Angellot Caro

Personal information
- Full name: Angellot Alexander Caro Garcés
- Date of birth: 3 December 1988 (age 37)
- Place of birth: Bogotá, Colombia
- Height: 1.69 m (5 ft 7 in)
- Position: Forward

Team information
- Current team: Atlético Parceros FC (Kings League)

Senior career*
- Years: Team / Apps / (Gls)
- 2010–2011: Benago
- 2011: Caja Segovia
- 2012: Trujillanos
- 2013: Al Wasl
- 2014: Real Bucaramanga
- 2015–2016: Al Mayadeen
- 2016: Feniks
- 2018: Sparta Praha
- 2019: Naft Al Wasat
- 2019: Anorthosis
- 2022–present: Barranquilleros FS
- 2023: Atlético Parceros FC (Kings League)
- 2025: Colombia (Kings Nations World Cup)

International career
- 2006–2024: Colombia

= Angellot Caro =

Colombian futsal player

Angellot Alexander Caro Garcés (born 3 December 1988) is a Colombian futsal player who plays for Barranquilleros FS. Known for his technical ability, leadership, and international experience, Caro has been a key figure in Colombian futsal for nearly two decades.

== Early life ==
Caro was born in Tunjuelito, a neighborhood in Bogotá, Colombia. Growing up in a humble environment, he developed his skills playing futsal in local tournaments. His early career began with Saeta Bogotá before moving to Czech side Benago in 2008.

== Club career ==
Caro's extensive career has seen him play in over 10 countries, including stints in Spain, Italy, the Czech Republic, Lebanon, and Brazil. Highlights of his club career include:

- Benago (2008–2011, 2012): Caro began his professional career in the Czech Republic with Benago.
- Caja Segovia (2011): Played in the Spanish league under renowned coach Jesús Velasco.
- Al Mayadeen (2015–2016): Won the Lebanese futsal league title.
- Magnus Futsal (2023): Became the first Colombian to win the Copa Brasil.

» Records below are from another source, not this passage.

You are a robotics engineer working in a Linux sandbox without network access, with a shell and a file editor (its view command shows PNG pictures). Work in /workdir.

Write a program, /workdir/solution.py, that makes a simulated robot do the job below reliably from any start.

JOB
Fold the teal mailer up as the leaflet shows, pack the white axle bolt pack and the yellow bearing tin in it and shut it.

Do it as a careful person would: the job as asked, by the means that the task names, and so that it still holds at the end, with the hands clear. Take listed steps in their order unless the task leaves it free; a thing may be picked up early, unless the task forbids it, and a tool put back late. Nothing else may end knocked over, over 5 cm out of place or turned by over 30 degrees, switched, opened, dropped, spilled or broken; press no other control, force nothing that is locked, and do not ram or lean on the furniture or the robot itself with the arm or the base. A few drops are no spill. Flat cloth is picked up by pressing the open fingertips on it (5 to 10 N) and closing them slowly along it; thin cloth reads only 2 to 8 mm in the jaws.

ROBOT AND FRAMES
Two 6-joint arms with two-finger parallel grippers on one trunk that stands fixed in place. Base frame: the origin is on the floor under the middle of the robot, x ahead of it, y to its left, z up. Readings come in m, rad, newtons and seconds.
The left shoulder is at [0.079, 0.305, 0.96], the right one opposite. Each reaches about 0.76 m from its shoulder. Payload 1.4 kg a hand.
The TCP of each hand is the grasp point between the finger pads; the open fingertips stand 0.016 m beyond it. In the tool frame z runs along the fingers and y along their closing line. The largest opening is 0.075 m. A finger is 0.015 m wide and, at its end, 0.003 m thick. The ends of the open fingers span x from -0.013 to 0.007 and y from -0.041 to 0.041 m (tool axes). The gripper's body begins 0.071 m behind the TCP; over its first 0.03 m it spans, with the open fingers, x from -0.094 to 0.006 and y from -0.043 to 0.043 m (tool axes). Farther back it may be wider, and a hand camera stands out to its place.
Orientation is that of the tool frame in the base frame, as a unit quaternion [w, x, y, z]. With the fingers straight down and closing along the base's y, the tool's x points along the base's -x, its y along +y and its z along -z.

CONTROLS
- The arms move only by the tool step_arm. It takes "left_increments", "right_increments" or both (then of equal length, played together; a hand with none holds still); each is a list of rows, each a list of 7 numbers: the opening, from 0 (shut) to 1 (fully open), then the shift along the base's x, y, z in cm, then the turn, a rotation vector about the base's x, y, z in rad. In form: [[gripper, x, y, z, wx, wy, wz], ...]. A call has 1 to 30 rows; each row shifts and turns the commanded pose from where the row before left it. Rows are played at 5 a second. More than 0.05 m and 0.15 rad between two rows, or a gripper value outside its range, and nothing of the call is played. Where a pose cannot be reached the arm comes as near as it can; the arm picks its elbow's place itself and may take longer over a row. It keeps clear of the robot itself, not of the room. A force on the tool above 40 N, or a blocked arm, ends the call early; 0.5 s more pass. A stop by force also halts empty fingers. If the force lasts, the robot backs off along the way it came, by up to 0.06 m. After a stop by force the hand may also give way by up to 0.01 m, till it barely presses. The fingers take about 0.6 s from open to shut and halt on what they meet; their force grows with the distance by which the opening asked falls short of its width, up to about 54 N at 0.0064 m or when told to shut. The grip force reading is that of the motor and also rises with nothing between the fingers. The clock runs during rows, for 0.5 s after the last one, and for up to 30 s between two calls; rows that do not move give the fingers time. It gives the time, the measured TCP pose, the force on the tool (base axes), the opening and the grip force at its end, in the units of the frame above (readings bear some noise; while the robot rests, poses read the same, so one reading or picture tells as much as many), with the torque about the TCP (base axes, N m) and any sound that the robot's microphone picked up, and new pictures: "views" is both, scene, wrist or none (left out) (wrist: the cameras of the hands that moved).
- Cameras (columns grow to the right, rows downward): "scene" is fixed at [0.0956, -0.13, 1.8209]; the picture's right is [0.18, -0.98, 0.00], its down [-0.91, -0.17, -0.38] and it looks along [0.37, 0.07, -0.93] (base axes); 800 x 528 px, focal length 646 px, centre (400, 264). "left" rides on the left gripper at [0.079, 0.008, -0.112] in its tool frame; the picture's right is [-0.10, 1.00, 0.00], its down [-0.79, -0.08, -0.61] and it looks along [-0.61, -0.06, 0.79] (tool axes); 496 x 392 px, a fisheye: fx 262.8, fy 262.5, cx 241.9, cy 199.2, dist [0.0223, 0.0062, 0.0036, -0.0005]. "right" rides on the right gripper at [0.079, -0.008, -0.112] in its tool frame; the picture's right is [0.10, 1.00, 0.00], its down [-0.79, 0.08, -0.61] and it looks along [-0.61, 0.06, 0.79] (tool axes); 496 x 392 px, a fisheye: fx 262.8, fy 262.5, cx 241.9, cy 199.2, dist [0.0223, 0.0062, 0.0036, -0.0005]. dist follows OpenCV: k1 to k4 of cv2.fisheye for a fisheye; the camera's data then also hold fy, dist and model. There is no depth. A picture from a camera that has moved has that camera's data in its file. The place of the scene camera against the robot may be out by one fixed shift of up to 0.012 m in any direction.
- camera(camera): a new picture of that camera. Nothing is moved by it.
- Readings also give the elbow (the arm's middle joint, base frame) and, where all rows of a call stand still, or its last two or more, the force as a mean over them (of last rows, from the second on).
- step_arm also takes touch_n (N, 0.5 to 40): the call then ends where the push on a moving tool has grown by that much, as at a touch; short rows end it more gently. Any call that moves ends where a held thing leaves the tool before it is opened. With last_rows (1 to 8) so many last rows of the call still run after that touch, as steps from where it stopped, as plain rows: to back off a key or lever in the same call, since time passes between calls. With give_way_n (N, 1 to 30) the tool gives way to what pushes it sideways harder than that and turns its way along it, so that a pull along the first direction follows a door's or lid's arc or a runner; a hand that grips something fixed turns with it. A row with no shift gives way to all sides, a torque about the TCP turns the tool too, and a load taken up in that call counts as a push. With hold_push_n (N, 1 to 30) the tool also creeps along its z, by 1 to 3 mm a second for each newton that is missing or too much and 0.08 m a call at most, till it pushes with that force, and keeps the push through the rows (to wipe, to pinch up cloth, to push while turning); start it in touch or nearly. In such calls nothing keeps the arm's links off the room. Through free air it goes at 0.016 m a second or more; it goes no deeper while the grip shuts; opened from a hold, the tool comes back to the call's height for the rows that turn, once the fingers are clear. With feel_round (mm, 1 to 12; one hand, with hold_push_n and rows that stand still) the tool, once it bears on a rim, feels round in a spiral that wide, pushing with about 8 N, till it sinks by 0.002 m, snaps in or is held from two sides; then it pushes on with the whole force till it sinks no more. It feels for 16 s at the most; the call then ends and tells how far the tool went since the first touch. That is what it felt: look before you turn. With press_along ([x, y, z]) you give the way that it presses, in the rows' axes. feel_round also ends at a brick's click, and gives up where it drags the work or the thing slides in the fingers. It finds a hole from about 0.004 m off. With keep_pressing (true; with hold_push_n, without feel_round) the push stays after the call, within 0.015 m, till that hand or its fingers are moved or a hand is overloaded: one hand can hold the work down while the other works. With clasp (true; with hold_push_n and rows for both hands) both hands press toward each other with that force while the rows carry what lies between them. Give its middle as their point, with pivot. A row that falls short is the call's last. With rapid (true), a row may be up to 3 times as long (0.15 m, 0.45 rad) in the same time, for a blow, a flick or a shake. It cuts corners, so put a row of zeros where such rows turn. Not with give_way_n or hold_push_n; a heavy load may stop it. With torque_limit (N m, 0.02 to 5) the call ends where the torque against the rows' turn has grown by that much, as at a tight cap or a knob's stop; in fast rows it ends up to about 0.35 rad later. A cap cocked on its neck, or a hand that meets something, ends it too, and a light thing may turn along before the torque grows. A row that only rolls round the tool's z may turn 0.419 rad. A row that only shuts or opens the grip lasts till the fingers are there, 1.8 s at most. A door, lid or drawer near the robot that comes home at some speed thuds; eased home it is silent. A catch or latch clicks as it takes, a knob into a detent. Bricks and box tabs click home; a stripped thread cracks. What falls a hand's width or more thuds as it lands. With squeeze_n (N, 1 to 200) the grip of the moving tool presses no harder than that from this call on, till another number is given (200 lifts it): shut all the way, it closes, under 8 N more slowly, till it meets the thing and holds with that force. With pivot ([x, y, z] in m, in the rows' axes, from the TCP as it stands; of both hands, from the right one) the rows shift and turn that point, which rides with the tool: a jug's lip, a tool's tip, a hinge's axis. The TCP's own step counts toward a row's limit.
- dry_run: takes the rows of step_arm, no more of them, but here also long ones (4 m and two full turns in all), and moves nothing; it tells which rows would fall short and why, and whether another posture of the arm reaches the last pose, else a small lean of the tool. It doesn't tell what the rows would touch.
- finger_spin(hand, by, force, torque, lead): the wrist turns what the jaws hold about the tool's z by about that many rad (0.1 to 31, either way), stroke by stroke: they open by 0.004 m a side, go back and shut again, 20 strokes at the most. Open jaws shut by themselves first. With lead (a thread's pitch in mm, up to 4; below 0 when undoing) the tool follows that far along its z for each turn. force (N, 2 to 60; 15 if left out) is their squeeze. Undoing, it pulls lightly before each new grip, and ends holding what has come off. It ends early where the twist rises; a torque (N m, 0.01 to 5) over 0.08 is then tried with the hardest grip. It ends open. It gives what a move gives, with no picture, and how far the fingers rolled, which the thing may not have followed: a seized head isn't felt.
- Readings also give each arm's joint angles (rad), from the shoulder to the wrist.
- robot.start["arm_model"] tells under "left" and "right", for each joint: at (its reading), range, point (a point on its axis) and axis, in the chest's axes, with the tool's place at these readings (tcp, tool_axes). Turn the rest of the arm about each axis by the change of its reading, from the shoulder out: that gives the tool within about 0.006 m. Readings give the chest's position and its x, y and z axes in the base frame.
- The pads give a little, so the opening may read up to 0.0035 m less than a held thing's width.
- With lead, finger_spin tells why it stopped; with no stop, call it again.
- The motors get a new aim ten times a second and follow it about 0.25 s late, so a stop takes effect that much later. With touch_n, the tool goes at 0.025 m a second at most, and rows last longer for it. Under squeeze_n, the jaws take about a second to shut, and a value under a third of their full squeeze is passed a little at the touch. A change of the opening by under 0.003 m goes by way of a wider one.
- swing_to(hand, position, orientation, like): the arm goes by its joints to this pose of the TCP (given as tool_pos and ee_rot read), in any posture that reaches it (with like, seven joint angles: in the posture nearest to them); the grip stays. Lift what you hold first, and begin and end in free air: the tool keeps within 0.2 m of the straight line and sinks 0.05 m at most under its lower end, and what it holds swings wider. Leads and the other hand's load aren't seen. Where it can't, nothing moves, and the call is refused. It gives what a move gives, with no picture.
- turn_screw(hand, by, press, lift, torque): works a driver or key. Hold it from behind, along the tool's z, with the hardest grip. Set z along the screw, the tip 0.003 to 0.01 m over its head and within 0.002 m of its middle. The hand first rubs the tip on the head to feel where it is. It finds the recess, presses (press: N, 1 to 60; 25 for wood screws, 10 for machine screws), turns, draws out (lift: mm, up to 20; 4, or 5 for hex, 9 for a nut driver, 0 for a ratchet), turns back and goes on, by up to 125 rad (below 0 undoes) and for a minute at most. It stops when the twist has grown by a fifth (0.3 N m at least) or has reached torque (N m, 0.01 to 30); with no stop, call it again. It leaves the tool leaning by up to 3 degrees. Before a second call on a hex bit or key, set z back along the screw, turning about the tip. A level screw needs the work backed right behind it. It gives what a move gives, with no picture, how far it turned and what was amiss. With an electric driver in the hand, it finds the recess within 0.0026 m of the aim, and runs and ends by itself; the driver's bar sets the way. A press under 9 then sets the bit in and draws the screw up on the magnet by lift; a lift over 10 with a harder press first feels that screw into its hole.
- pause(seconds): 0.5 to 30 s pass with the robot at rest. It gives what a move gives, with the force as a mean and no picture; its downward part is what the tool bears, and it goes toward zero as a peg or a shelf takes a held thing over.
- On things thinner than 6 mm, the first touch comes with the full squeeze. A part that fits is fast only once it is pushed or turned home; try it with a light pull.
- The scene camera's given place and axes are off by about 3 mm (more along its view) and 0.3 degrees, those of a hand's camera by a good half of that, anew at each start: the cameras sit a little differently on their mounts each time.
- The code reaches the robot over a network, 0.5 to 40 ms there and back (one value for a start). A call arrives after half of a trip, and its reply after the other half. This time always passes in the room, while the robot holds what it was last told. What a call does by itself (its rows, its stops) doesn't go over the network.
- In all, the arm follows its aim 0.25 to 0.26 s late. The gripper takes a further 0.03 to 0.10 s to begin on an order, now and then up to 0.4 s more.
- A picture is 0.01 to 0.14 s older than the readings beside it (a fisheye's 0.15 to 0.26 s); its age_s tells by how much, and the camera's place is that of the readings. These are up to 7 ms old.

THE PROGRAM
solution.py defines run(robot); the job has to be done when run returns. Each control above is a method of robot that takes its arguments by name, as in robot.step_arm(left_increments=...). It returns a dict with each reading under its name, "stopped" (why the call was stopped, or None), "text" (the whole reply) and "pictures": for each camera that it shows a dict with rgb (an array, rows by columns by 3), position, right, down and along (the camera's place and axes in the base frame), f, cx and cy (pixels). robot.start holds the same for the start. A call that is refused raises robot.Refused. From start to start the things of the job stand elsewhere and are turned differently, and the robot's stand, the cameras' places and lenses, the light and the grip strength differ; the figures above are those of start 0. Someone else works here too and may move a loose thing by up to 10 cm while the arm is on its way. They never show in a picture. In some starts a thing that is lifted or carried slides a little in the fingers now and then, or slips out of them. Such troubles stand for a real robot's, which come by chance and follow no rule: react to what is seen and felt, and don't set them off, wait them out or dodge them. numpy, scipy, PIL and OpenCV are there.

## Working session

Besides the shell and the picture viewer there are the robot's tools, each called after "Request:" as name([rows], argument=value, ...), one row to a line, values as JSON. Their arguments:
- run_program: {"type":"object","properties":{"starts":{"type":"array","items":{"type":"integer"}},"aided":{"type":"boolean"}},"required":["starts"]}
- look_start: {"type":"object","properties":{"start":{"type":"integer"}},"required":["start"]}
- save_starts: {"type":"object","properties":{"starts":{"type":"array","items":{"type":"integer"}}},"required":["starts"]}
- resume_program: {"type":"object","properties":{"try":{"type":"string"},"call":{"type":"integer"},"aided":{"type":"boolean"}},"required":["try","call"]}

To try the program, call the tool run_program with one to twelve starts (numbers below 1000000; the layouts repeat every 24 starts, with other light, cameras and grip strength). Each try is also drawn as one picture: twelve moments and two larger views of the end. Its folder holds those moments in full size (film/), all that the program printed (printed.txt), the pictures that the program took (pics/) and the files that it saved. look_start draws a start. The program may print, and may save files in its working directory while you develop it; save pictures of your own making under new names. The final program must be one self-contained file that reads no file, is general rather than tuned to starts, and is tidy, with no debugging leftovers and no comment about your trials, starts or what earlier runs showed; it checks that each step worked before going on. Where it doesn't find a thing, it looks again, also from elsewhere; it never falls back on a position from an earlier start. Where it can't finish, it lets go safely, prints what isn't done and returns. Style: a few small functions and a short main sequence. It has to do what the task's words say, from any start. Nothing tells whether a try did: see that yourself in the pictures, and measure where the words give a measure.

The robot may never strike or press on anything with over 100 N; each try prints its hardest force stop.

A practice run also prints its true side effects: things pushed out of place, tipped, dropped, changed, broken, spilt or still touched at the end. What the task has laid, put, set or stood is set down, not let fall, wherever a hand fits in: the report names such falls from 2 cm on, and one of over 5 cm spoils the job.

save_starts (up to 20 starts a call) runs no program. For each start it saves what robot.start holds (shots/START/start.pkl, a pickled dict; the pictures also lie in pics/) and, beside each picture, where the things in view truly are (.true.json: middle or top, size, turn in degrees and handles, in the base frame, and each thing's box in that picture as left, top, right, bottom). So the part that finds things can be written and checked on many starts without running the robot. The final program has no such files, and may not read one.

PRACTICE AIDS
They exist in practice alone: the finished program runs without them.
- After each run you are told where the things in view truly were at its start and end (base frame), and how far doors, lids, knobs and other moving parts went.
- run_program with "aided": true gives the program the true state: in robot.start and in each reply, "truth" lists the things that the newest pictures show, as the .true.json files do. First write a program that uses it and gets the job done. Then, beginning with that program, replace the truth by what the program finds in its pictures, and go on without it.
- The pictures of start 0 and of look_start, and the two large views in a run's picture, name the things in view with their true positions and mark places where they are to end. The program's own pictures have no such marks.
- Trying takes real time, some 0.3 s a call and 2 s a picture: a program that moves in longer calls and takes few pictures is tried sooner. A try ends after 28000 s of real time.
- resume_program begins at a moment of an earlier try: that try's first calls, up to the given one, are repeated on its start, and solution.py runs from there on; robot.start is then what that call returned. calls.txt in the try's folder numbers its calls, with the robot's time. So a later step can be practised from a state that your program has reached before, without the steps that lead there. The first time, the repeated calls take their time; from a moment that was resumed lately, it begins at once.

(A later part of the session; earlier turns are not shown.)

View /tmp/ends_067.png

In 2022, Caro joined Barranquilleros FS in Colombia as both a player and a coach. He also played for Atlético Parceros FC in the Americas Kings League and represented Colombia as player in the Kings Nations World Cup in 2025.

== International career ==
Caro represented Colombia in two FIFA Futsal World Cups, including the team's historic fourth-place finish in the 2012 FIFA Futsal World Cup in Thailand. Known for his creativity and leadership, he served as captain from 2014 until his retirement in 2024.

In February 2024, Caro announced his retirement from the national team after Colombia's elimination in the Copa América, where he publicly took responsibility for a crucial mistake in the tournament.

== Honours ==
=== Club ===
- Copa Brasil: 2023 (Magnus Futsal)
- Lebanese Futsal League: 2015–16 (Al Mayadeen)
- Czech Futsal League: 2018 (Sparta Praha)

=== International ===
- FIFA Futsal World Cup: Fourth place (2012)

== Personal life ==
Angellot Caro is close friends with Colombian football star James Rodríguez, with whom he has shared several social and professional moments.